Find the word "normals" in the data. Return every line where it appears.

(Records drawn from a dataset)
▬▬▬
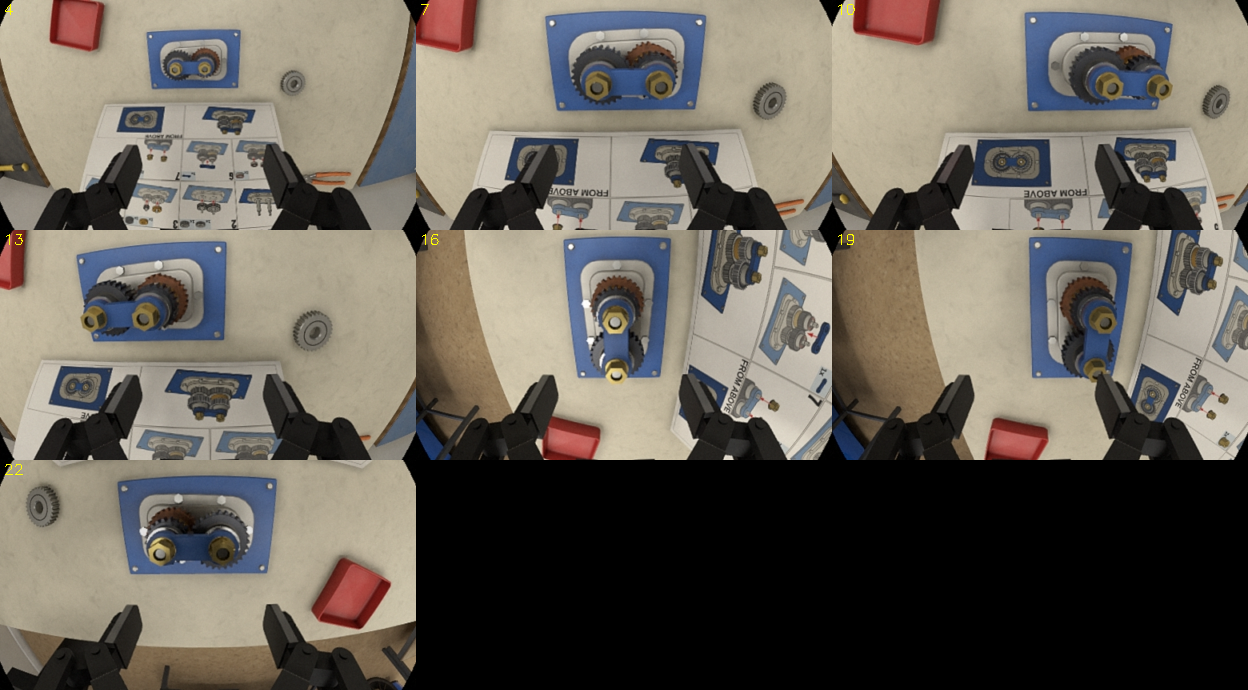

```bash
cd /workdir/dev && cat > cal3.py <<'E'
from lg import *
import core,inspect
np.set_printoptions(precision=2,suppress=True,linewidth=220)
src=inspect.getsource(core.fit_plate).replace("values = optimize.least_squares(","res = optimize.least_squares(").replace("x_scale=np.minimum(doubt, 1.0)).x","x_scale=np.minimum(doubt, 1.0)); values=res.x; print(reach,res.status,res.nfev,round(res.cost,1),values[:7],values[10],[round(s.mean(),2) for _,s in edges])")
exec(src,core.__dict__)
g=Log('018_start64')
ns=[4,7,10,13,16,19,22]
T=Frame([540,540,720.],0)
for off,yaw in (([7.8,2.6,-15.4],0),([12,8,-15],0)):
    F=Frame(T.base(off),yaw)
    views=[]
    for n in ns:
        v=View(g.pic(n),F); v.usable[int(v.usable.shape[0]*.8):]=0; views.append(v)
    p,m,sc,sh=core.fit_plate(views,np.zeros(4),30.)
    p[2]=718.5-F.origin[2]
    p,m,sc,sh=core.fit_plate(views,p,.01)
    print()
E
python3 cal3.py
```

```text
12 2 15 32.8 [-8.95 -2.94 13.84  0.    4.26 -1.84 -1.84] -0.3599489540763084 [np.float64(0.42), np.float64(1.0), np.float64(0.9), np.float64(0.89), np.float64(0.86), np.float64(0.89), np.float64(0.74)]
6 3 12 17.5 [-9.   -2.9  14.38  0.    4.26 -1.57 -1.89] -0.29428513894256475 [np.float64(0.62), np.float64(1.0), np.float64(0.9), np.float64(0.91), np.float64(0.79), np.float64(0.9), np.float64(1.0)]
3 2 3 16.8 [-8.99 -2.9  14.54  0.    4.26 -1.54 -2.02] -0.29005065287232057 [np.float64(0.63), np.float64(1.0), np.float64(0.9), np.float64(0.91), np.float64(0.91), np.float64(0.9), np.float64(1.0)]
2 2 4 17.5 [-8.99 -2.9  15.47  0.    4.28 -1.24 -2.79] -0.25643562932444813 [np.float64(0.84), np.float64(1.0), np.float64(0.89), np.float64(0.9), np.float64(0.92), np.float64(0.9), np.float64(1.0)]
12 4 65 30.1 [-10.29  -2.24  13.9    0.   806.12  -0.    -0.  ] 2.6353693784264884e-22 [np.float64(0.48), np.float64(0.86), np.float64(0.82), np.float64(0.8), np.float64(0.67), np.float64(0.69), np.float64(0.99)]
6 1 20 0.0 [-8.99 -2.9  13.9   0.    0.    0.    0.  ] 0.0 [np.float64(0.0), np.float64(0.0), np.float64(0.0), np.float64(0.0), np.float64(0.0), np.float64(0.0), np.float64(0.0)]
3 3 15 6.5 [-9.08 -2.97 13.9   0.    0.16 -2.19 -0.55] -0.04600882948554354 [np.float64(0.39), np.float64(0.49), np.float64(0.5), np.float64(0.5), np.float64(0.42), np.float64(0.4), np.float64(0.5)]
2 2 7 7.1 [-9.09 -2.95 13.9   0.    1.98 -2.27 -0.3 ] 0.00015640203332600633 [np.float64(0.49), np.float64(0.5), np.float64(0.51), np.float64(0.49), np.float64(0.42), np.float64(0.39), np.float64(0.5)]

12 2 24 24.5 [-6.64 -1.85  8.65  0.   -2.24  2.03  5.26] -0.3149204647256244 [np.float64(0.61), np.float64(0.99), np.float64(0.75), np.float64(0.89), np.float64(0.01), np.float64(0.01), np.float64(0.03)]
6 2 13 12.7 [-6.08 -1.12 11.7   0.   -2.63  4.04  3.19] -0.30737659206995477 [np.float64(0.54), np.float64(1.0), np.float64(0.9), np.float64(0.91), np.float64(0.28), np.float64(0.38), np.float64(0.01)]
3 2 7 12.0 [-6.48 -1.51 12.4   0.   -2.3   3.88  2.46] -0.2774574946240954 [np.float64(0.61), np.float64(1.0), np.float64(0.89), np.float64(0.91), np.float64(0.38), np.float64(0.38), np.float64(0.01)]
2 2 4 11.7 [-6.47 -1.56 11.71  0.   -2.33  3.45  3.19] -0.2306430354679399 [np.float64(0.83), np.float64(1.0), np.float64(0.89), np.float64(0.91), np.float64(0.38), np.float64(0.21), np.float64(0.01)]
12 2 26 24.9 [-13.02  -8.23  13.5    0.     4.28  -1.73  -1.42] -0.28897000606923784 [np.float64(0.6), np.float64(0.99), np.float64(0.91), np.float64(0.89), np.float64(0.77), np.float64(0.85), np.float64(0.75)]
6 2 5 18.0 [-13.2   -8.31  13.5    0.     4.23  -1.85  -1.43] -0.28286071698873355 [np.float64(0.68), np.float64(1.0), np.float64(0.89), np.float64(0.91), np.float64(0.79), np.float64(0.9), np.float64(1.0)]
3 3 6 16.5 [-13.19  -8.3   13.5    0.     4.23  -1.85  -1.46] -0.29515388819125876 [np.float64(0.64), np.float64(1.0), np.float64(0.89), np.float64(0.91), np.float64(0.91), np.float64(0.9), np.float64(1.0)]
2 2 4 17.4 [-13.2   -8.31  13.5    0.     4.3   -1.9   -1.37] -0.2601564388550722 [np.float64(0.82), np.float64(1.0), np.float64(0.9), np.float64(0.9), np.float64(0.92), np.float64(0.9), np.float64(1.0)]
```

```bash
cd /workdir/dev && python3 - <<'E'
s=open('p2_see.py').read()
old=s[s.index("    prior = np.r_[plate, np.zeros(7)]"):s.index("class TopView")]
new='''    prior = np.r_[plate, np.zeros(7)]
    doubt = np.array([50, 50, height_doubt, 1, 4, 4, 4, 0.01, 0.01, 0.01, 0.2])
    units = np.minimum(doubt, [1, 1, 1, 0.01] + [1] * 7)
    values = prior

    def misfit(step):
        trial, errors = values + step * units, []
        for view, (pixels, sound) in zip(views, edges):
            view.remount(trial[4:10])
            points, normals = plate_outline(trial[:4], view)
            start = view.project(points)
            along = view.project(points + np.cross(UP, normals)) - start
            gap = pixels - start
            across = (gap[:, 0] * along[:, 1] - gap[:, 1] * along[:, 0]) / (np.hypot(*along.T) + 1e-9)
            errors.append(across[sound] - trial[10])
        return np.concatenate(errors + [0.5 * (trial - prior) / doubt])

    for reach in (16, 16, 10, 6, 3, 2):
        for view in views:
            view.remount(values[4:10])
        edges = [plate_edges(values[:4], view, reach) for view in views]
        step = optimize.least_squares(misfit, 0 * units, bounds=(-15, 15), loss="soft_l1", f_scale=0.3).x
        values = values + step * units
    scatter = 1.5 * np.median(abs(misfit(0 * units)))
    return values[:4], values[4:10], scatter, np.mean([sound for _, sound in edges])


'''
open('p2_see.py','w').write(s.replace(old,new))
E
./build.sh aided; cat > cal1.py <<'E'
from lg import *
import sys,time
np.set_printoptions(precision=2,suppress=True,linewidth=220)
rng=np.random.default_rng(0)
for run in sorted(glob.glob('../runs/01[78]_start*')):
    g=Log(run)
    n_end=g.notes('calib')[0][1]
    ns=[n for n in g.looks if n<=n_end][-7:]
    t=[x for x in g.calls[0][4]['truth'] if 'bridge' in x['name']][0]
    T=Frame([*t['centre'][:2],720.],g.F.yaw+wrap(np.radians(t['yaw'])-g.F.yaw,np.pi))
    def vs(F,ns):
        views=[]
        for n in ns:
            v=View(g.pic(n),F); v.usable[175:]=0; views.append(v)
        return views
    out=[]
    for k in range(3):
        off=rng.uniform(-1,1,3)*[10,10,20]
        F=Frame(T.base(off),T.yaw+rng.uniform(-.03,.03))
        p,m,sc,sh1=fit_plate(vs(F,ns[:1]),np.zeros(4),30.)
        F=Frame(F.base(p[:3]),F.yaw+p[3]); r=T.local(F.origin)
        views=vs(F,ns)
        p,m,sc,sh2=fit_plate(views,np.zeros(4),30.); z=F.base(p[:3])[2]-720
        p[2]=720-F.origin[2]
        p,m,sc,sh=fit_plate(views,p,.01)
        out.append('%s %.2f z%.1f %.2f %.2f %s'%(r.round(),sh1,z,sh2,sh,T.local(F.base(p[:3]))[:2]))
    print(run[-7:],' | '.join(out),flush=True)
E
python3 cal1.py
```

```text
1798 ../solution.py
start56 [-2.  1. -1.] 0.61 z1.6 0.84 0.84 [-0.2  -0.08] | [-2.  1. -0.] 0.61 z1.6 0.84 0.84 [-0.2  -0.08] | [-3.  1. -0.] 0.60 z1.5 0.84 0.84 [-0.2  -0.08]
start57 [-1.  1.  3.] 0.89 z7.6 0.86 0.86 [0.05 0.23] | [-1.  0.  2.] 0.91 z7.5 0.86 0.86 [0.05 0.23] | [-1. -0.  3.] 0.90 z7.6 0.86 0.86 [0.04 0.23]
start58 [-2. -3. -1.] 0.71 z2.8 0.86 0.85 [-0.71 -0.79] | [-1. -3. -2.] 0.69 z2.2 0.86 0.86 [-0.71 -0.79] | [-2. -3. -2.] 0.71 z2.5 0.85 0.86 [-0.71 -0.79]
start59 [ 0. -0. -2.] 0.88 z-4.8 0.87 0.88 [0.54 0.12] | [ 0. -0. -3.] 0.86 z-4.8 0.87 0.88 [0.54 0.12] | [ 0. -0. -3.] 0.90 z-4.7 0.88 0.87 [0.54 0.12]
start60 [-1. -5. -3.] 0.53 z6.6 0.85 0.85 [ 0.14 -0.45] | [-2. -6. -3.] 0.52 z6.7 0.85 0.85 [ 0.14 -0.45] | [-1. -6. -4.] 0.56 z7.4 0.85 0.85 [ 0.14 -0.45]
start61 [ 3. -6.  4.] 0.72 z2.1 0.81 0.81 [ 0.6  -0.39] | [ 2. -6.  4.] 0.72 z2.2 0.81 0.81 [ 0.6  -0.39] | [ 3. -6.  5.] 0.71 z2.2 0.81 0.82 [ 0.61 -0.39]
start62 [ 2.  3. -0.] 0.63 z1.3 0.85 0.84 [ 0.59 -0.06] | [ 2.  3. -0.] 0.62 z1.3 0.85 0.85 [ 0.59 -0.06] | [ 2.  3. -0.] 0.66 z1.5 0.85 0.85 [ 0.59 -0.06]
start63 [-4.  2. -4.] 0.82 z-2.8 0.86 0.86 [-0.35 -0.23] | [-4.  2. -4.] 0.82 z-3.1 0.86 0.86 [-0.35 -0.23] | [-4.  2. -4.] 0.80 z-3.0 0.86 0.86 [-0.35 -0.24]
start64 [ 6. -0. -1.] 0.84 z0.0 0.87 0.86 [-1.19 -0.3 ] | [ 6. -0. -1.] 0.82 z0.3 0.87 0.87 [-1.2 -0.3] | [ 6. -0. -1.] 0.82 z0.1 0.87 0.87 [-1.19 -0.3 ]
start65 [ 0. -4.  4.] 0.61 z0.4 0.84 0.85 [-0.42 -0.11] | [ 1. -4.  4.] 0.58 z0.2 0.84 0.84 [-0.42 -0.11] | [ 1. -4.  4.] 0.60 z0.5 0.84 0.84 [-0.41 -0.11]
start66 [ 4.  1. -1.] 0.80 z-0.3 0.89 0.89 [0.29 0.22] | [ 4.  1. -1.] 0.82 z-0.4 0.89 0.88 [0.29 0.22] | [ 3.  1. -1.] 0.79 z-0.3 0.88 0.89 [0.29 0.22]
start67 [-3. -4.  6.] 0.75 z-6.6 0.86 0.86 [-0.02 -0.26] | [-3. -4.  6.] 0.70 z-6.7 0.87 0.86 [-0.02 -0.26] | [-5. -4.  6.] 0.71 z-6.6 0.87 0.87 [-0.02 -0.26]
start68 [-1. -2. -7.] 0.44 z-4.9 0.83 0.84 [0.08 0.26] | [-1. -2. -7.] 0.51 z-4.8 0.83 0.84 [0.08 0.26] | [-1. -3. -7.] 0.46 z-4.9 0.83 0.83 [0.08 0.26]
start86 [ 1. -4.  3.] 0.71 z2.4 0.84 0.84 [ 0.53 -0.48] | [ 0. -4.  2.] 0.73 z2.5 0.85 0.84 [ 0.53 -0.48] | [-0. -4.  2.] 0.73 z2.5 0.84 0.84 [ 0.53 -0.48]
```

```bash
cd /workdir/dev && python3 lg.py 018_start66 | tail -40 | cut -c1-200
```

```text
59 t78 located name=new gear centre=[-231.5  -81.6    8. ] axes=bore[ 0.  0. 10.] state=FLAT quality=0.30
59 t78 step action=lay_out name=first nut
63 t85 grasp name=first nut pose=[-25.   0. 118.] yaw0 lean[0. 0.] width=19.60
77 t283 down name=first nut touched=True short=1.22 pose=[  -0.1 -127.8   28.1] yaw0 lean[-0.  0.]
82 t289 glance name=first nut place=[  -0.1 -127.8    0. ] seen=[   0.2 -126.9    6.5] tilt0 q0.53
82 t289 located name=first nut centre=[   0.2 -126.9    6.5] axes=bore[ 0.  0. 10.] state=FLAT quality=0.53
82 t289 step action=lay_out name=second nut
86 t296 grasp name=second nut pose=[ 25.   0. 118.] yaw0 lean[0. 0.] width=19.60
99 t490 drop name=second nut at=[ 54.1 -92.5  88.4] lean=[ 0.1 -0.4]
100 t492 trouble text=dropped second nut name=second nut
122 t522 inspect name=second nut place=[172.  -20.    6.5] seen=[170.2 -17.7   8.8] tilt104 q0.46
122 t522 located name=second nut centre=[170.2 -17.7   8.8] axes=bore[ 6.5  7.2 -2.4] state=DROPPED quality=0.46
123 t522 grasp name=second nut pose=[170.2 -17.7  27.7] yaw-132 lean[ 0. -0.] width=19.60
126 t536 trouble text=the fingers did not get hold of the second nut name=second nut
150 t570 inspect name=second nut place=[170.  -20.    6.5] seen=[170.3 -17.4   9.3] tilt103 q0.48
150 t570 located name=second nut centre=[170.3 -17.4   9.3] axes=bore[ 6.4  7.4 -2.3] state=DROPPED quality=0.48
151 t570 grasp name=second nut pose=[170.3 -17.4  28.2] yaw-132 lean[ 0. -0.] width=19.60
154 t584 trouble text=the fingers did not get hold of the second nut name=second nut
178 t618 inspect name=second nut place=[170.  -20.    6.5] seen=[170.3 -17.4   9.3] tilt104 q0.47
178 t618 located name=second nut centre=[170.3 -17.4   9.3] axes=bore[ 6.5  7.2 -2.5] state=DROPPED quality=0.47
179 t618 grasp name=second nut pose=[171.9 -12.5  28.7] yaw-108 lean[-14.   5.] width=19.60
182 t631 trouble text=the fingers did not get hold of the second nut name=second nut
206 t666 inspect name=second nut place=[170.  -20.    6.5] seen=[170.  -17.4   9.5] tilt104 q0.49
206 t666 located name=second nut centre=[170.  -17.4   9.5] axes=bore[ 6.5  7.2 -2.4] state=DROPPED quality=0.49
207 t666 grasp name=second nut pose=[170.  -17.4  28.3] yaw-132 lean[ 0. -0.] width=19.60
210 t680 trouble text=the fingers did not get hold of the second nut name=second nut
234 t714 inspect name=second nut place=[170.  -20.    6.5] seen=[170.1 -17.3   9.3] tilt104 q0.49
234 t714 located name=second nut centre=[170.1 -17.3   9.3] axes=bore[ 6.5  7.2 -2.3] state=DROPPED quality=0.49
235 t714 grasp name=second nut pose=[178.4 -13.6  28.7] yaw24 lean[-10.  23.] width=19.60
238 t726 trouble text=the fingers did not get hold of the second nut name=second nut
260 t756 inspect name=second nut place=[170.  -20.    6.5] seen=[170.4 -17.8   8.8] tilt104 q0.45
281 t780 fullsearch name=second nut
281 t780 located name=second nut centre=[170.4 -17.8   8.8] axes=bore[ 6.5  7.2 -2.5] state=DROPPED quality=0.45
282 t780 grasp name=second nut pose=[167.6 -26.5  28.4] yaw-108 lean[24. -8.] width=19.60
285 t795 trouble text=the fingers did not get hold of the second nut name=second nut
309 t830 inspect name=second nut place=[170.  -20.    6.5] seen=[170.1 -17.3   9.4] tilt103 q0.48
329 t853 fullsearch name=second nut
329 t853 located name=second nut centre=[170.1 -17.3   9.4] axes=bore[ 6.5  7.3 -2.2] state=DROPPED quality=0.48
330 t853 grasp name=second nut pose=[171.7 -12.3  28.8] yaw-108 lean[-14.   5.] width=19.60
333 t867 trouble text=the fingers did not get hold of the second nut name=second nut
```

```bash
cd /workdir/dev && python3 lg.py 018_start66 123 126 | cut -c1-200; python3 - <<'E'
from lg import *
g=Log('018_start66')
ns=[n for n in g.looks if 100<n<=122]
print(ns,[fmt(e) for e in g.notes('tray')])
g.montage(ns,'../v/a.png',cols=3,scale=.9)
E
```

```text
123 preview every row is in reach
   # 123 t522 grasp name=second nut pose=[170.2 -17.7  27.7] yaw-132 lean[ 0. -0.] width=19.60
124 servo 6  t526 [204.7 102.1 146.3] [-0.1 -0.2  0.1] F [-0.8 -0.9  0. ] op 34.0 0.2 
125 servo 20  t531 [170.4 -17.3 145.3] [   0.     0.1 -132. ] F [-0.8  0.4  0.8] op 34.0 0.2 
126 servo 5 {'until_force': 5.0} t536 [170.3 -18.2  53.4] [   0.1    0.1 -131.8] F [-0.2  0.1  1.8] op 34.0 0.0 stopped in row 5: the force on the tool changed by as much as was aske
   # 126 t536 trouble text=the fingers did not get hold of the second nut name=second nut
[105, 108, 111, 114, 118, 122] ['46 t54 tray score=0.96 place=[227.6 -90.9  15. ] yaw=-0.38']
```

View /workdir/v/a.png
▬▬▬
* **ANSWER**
            points, normals = plate_outline(trial[:4], view)
            along = view.project(points + np.cross(UP, normals)) - start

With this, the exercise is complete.